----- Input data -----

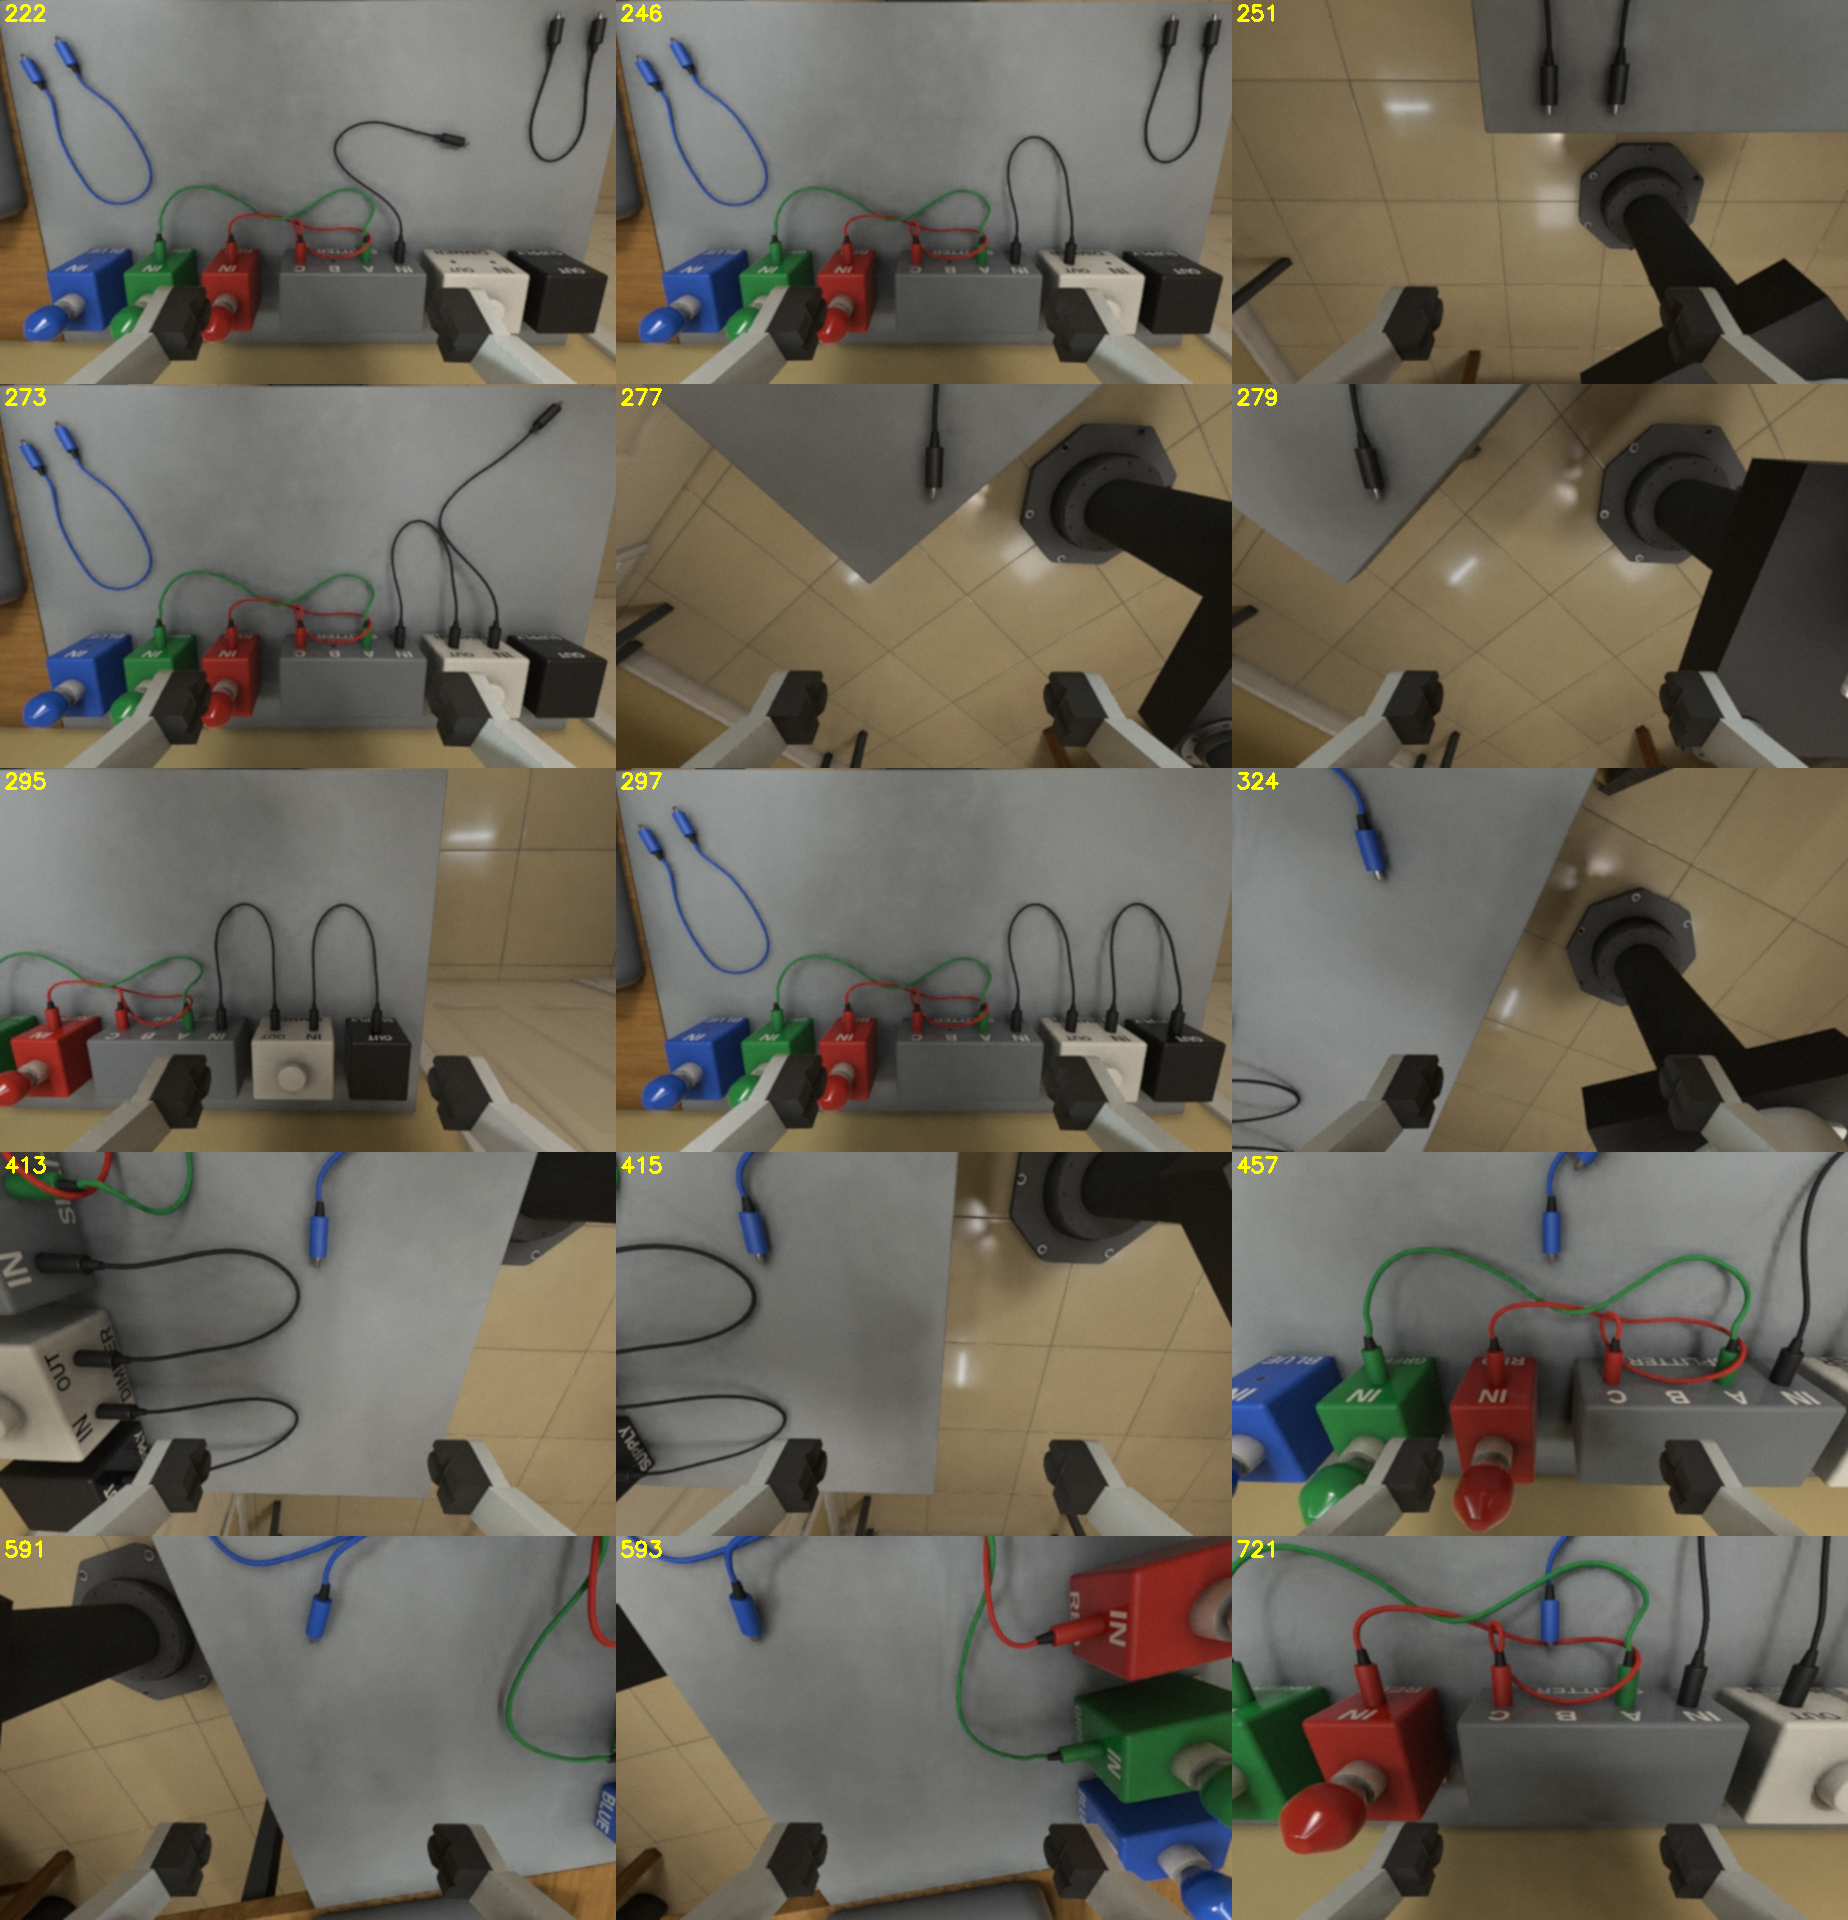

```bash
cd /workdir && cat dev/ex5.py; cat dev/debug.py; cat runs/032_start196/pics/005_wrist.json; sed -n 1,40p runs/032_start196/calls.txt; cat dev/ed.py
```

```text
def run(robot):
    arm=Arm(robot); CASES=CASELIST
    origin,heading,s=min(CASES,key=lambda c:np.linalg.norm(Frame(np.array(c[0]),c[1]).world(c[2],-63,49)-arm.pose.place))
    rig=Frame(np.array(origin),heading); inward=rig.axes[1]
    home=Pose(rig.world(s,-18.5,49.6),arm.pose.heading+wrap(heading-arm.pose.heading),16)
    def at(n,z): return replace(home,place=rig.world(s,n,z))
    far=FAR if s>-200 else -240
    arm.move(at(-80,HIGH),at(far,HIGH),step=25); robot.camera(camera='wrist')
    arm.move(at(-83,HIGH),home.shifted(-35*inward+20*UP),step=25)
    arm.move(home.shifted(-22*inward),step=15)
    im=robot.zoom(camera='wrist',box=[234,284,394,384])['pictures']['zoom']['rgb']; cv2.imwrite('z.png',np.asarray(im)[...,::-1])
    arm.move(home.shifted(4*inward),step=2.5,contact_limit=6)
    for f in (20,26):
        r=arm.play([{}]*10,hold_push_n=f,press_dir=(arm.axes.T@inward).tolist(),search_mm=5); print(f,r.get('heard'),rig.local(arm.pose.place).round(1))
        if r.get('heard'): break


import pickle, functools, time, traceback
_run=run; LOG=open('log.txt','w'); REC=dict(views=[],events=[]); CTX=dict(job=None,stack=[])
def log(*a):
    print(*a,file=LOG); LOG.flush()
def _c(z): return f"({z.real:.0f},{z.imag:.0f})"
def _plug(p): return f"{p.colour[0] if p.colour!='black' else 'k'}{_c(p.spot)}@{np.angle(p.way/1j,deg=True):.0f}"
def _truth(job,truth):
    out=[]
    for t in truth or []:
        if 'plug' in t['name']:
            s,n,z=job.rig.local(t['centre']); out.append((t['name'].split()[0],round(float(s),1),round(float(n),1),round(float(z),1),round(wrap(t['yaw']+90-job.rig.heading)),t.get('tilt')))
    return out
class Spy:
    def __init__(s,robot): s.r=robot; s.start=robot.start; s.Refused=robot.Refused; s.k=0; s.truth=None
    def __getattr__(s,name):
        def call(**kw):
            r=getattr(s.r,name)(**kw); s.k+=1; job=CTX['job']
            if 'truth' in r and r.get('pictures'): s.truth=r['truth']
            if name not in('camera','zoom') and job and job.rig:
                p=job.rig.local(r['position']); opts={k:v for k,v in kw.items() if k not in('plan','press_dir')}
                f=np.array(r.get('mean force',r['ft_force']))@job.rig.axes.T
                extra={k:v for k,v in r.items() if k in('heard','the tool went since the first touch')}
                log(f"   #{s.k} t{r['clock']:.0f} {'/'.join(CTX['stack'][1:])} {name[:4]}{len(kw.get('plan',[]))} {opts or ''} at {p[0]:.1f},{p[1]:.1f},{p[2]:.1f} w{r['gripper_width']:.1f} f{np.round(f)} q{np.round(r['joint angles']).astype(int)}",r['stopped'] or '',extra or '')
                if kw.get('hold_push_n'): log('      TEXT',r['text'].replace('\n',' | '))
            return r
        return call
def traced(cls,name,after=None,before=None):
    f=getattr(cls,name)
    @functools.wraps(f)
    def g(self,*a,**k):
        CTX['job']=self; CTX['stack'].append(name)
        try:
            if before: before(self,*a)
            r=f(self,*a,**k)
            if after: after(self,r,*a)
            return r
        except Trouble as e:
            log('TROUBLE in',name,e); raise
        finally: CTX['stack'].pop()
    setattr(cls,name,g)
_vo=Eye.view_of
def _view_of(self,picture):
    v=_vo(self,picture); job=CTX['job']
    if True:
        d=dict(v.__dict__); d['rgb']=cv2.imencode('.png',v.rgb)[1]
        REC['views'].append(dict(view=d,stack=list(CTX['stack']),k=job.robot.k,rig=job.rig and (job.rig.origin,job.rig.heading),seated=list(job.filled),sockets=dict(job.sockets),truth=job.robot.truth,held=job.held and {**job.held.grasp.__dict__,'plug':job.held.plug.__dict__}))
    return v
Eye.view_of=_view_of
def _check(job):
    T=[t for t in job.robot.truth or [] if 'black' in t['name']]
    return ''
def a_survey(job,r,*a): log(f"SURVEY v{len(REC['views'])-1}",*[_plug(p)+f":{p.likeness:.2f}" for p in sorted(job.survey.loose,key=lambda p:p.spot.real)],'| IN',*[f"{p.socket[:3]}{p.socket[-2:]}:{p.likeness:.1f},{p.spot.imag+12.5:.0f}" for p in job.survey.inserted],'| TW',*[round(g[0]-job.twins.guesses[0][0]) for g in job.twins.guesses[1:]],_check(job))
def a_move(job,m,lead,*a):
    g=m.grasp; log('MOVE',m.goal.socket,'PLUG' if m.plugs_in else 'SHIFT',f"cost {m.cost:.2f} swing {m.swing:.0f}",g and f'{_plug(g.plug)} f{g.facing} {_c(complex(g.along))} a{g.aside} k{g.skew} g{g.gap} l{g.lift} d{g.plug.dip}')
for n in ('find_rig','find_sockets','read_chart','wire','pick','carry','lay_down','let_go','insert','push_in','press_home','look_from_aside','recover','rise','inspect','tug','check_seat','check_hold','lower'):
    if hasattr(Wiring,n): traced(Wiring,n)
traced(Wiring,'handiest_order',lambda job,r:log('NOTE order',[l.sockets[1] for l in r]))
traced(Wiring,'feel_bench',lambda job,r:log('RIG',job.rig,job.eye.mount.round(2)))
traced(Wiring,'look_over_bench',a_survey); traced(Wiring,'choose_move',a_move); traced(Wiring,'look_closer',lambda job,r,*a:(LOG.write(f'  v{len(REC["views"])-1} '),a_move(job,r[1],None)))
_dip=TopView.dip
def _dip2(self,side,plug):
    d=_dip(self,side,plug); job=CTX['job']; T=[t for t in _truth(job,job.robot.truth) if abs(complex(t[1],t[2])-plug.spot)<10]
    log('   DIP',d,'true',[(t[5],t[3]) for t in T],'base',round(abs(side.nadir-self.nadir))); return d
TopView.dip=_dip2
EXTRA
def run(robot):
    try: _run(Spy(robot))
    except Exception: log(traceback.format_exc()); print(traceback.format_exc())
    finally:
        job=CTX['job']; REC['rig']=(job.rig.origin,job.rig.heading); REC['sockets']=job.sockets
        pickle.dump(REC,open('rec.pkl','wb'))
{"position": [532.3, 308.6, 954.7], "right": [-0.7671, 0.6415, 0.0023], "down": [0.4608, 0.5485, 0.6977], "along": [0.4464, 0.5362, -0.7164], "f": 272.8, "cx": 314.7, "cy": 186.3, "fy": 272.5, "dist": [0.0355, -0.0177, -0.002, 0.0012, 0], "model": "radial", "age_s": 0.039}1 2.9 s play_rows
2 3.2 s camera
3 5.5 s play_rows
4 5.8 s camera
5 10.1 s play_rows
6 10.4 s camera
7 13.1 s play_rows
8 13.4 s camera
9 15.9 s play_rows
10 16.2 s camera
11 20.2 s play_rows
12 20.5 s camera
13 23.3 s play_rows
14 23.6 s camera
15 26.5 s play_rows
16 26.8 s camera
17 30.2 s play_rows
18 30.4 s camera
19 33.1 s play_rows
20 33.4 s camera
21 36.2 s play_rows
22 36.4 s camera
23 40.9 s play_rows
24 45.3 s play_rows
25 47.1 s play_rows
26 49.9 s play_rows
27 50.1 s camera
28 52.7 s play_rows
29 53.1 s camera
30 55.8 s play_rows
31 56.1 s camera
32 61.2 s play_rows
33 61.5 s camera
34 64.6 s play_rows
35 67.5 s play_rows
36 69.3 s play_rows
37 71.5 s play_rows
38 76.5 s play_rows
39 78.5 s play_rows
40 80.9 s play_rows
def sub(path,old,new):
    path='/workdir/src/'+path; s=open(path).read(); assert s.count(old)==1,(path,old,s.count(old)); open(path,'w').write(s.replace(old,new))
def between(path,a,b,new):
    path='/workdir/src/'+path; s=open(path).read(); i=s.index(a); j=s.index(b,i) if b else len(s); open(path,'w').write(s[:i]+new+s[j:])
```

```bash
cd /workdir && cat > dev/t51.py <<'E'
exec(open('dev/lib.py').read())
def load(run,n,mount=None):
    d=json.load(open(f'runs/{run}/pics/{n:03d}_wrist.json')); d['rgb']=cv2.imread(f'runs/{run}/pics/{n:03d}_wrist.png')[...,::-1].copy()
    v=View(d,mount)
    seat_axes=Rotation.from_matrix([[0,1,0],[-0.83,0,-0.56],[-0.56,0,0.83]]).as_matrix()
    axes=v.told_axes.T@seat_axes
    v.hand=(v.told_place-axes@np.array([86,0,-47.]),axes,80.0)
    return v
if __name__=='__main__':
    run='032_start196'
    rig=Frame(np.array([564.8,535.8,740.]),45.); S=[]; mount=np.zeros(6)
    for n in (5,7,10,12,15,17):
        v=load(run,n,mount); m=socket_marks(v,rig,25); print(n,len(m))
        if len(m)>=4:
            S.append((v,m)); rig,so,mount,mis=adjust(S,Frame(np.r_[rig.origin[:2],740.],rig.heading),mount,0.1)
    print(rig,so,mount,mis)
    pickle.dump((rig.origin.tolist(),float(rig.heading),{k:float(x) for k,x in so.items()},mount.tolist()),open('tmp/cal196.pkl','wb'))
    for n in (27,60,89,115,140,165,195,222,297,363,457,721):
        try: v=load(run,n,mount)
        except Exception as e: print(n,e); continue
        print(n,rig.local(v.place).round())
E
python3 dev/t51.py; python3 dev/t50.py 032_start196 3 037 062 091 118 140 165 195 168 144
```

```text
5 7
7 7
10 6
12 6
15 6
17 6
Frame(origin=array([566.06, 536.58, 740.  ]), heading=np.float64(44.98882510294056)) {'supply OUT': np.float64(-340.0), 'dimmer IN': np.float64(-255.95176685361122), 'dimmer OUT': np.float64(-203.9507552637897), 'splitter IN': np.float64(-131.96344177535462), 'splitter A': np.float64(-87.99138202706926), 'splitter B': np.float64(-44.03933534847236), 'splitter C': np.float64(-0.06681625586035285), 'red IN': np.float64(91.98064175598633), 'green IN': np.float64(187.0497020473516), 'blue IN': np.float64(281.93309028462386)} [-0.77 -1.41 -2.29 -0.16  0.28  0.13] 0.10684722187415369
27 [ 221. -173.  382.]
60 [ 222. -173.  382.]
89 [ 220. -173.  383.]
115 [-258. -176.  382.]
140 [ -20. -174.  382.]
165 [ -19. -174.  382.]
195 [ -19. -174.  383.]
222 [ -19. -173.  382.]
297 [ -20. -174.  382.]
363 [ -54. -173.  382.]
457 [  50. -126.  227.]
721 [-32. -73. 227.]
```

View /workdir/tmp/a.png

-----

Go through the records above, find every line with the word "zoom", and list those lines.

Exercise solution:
    im=robot.zoom(camera='wrist',box=[234,284,394,384])['pictures']['zoom']['rgb']; cv2.imwrite('z.png',np.asarray(im)[...,::-1])
            if name not in('camera','zoom') and job and job.rig:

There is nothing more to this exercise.